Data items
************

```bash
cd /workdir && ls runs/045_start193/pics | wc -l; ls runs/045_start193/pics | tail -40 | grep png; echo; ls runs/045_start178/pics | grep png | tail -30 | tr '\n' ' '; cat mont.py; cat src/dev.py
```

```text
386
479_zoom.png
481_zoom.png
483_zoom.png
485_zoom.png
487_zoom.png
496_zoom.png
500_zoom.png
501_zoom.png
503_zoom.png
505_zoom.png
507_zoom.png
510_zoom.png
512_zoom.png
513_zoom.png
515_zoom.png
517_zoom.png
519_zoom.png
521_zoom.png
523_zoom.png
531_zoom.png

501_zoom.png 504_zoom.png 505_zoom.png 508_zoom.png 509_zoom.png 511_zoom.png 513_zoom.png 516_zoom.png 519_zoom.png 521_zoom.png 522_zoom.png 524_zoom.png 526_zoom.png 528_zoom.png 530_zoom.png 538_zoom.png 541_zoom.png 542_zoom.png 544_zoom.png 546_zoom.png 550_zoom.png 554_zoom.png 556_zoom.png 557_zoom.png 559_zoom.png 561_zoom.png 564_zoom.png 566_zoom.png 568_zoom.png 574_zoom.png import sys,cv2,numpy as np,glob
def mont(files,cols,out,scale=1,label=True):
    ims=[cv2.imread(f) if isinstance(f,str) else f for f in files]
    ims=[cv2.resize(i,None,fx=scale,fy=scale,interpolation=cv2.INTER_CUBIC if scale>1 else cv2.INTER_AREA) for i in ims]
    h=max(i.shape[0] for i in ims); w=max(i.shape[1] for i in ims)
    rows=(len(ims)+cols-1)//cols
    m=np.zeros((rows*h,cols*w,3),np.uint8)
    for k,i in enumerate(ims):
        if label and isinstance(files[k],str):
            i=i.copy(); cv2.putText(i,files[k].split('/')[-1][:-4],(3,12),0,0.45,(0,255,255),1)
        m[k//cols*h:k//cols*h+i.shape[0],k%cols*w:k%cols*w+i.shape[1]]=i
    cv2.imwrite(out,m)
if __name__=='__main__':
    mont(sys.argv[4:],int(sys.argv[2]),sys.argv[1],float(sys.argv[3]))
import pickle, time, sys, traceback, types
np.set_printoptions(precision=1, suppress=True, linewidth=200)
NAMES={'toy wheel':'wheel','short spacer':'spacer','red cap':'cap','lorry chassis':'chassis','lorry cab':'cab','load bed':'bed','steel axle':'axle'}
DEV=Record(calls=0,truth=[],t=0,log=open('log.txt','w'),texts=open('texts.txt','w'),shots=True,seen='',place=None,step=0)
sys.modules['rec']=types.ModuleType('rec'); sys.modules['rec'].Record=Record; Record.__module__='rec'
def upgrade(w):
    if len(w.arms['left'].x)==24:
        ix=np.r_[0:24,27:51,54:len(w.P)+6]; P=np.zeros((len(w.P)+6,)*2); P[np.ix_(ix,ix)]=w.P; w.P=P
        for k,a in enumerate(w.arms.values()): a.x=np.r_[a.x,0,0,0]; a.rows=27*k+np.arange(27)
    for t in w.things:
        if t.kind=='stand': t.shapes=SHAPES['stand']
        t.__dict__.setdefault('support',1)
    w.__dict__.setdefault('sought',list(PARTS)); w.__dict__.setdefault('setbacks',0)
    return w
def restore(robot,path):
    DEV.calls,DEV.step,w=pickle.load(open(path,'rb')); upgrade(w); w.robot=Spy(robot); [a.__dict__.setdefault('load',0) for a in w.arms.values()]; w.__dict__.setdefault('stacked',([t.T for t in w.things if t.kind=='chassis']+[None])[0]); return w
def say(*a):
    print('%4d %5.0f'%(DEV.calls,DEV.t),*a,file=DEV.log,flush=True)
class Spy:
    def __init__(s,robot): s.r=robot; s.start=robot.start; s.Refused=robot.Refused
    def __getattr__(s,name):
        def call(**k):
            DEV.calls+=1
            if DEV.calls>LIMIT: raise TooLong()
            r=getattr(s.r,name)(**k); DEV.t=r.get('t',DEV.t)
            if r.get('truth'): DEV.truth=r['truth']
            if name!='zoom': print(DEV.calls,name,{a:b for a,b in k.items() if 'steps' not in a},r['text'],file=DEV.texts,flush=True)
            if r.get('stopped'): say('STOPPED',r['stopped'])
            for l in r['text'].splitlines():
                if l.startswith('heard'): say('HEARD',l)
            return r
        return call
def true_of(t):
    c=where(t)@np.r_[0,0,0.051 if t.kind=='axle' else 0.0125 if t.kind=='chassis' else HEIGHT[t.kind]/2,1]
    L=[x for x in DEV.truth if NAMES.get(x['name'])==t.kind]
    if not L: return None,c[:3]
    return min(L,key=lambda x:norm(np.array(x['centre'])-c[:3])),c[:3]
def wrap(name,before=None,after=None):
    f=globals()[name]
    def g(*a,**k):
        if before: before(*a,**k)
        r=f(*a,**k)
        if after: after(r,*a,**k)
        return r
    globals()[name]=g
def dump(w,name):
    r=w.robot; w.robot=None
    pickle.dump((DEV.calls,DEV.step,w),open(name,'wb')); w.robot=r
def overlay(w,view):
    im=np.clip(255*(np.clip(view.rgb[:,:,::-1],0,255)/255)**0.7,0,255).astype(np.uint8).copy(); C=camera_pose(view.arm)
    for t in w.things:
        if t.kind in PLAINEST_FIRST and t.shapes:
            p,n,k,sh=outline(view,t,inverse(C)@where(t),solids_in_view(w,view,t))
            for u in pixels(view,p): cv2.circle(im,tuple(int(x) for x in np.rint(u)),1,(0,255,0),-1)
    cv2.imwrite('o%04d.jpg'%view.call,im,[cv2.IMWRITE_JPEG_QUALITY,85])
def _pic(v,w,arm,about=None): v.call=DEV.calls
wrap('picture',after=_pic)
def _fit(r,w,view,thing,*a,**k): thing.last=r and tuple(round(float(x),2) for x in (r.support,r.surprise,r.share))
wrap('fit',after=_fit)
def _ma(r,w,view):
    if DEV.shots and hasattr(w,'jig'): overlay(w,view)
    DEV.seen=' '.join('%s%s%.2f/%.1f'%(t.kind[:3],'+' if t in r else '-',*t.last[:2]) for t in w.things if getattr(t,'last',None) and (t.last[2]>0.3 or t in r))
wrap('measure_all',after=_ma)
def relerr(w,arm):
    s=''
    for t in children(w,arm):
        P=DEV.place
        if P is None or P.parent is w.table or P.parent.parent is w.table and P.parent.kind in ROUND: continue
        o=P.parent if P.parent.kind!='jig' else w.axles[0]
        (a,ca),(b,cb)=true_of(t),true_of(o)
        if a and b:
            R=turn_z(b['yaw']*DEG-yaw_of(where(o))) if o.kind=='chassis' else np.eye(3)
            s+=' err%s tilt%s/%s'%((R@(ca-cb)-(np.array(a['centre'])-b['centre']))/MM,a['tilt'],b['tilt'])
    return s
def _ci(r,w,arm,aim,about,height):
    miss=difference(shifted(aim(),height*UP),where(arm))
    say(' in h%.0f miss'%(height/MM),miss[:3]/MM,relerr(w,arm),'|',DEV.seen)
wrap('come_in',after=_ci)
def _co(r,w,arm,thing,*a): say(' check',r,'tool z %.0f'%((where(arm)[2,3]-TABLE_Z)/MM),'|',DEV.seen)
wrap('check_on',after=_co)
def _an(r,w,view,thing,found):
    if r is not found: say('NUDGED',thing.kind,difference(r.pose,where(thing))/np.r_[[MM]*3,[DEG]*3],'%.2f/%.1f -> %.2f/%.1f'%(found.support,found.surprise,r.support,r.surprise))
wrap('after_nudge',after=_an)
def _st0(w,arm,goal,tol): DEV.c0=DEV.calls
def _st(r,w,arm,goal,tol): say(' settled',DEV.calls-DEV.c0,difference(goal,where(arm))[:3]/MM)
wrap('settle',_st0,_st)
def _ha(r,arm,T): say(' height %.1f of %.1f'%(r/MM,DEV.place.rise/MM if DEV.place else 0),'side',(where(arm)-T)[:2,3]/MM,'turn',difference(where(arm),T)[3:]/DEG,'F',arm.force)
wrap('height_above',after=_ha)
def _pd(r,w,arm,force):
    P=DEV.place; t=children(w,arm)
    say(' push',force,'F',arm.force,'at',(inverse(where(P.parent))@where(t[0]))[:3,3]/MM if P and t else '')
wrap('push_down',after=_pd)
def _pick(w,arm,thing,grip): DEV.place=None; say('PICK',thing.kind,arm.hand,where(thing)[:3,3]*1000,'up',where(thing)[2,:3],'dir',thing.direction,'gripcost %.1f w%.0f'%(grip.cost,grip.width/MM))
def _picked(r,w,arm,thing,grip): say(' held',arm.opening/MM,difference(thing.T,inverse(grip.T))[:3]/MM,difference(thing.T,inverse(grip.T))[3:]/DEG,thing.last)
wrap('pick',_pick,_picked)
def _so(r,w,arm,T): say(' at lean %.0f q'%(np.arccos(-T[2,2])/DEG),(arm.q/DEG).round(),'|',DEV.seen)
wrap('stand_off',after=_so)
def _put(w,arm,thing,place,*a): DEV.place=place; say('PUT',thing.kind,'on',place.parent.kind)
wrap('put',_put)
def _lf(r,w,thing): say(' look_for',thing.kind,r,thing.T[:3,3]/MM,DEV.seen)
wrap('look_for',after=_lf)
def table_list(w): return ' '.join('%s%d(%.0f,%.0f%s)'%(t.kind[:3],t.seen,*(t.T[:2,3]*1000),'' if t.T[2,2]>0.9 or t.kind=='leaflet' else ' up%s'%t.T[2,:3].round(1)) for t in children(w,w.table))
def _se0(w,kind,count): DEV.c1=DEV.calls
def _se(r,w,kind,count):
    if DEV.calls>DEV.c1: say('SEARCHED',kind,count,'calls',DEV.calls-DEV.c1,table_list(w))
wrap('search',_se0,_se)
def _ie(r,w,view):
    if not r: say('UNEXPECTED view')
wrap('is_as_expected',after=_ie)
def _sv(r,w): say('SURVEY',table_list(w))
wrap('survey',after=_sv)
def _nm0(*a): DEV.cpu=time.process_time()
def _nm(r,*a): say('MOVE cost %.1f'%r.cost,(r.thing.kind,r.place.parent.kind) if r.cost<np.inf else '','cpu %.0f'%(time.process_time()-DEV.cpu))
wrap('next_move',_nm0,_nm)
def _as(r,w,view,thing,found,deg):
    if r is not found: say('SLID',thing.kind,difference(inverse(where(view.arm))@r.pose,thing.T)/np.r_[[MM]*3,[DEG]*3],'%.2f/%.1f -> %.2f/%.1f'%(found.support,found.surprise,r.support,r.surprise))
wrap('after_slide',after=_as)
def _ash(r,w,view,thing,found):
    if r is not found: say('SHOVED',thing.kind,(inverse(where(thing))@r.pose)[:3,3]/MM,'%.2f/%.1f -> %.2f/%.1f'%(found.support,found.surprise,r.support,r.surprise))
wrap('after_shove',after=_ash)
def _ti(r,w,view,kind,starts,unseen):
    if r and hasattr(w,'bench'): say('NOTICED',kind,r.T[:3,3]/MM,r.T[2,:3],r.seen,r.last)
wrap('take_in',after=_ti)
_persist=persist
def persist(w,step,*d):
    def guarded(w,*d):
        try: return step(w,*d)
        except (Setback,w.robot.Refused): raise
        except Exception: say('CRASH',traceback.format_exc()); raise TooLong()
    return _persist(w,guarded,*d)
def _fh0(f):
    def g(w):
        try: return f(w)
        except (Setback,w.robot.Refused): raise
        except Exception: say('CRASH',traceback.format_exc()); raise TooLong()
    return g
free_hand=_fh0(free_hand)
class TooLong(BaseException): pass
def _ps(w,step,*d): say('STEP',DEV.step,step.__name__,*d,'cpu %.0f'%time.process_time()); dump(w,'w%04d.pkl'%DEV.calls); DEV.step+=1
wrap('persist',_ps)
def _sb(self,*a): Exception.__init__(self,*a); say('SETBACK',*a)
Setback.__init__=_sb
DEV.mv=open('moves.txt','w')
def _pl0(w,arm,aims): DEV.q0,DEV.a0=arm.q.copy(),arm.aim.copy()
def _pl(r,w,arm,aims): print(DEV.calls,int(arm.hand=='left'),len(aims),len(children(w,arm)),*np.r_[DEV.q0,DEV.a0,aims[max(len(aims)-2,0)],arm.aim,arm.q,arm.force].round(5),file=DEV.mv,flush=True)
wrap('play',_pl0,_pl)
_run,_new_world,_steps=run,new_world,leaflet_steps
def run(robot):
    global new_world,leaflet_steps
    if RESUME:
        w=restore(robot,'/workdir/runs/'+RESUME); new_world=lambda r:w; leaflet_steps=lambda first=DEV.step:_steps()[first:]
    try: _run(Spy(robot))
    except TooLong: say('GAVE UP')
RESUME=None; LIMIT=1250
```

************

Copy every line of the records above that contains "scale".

def mont(files,cols,out,scale=1,label=True):
    ims=[cv2.resize(i,None,fx=scale,fy=scale,interpolation=cv2.INTER_CUBIC if scale>1 else cv2.INTER_AREA) for i in ims]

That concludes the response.